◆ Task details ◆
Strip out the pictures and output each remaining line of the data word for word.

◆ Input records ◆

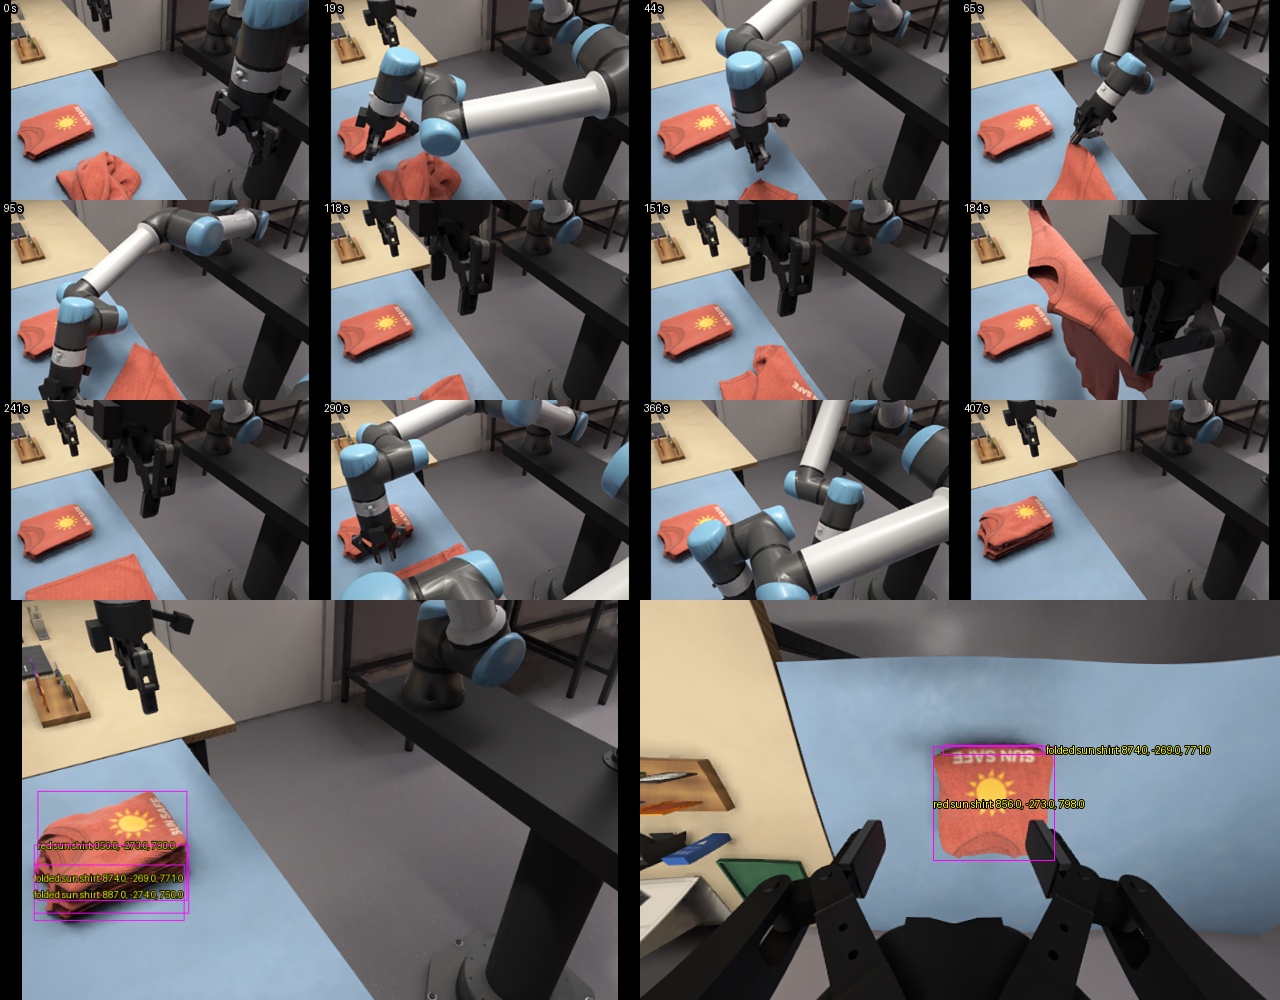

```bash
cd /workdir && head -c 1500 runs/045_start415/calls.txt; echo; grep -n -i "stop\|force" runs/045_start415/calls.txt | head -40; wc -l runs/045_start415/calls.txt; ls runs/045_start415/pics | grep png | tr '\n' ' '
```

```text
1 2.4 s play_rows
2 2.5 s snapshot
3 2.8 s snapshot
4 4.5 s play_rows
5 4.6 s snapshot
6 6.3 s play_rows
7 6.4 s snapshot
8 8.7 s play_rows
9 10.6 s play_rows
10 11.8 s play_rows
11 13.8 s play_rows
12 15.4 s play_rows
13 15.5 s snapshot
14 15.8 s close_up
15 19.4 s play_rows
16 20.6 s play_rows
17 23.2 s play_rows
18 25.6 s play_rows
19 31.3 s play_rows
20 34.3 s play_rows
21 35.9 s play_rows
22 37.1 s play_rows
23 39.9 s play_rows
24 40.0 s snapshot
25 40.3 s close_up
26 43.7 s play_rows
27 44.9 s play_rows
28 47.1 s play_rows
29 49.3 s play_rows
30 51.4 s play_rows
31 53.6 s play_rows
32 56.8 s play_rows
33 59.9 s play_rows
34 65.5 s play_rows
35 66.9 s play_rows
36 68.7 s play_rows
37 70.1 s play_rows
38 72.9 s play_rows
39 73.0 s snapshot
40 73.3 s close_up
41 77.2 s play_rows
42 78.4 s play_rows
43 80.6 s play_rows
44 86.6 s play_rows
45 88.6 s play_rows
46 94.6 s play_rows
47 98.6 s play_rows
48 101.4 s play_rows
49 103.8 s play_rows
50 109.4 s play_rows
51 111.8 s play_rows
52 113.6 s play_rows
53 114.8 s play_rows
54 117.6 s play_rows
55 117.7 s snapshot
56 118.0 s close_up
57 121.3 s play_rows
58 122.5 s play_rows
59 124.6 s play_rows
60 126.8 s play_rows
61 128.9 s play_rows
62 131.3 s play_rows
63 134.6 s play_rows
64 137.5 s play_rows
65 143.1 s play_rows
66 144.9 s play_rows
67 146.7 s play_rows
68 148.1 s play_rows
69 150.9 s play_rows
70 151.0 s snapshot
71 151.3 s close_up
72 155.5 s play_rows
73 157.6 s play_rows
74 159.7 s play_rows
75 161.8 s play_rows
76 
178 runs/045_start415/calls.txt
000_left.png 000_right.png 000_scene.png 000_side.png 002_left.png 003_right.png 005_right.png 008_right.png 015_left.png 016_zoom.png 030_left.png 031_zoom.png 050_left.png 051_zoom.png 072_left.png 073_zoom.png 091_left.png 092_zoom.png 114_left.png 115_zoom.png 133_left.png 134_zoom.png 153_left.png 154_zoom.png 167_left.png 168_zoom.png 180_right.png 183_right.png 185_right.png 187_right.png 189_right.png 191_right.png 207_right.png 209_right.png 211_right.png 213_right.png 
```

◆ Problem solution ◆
```bash
cd /workdir && head -c 1500 runs/045_start415/calls.txt; echo; grep -n -i "stop\|force" runs/045_start415/calls.txt | head -40; wc -l runs/045_start415/calls.txt; ls runs/045_start415/pics | grep png | tr '\n' ' '
```

```text
1 2.4 s play_rows
2 2.5 s snapshot
3 2.8 s snapshot
4 4.5 s play_rows
5 4.6 s snapshot
6 6.3 s play_rows
7 6.4 s snapshot
8 8.7 s play_rows
9 10.6 s play_rows
10 11.8 s play_rows
11 13.8 s play_rows
12 15.4 s play_rows
13 15.5 s snapshot
14 15.8 s close_up
15 19.4 s play_rows
16 20.6 s play_rows
17 23.2 s play_rows
18 25.6 s play_rows
19 31.3 s play_rows
20 34.3 s play_rows
21 35.9 s play_rows
22 37.1 s play_rows
23 39.9 s play_rows
24 40.0 s snapshot
25 40.3 s close_up
26 43.7 s play_rows
27 44.9 s play_rows
28 47.1 s play_rows
29 49.3 s play_rows
30 51.4 s play_rows
31 53.6 s play_rows
32 56.8 s play_rows
33 59.9 s play_rows
34 65.5 s play_rows
35 66.9 s play_rows
36 68.7 s play_rows
37 70.1 s play_rows
38 72.9 s play_rows
39 73.0 s snapshot
40 73.3 s close_up
41 77.2 s play_rows
42 78.4 s play_rows
43 80.6 s play_rows
44 86.6 s play_rows
45 88.6 s play_rows
46 94.6 s play_rows
47 98.6 s play_rows
48 101.4 s play_rows
49 103.8 s play_rows
50 109.4 s play_rows
51 111.8 s play_rows
52 113.6 s play_rows
53 114.8 s play_rows
54 117.6 s play_rows
55 117.7 s snapshot
56 118.0 s close_up
57 121.3 s play_rows
58 122.5 s play_rows
59 124.6 s play_rows
60 126.8 s play_rows
61 128.9 s play_rows
62 131.3 s play_rows
63 134.6 s play_rows
64 137.5 s play_rows
65 143.1 s play_rows
66 144.9 s play_rows
67 146.7 s play_rows
68 148.1 s play_rows
69 150.9 s play_rows
70 151.0 s snapshot
71 151.3 s close_up
72 155.5 s play_rows
73 157.6 s play_rows
74 159.7 s play_rows
75 161.8 s play_rows
76 
178 runs/045_start415/calls.txt
000_left.png 000_right.png 000_scene.png 000_side.png 002_left.png 003_right.png 005_right.png 008_right.png 015_left.png 016_zoom.png 030_left.png 031_zoom.png 050_left.png 051_zoom.png 072_left.png 073_zoom.png 091_left.png 092_zoom.png 114_left.png 115_zoom.png 133_left.png 134_zoom.png 153_left.png 154_zoom.png 167_left.png 168_zoom.png 180_right.png 183_right.png 185_right.png 187_right.png 189_right.png 191_right.png 207_right.png 209_right.png 211_right.png 213_right.png 
```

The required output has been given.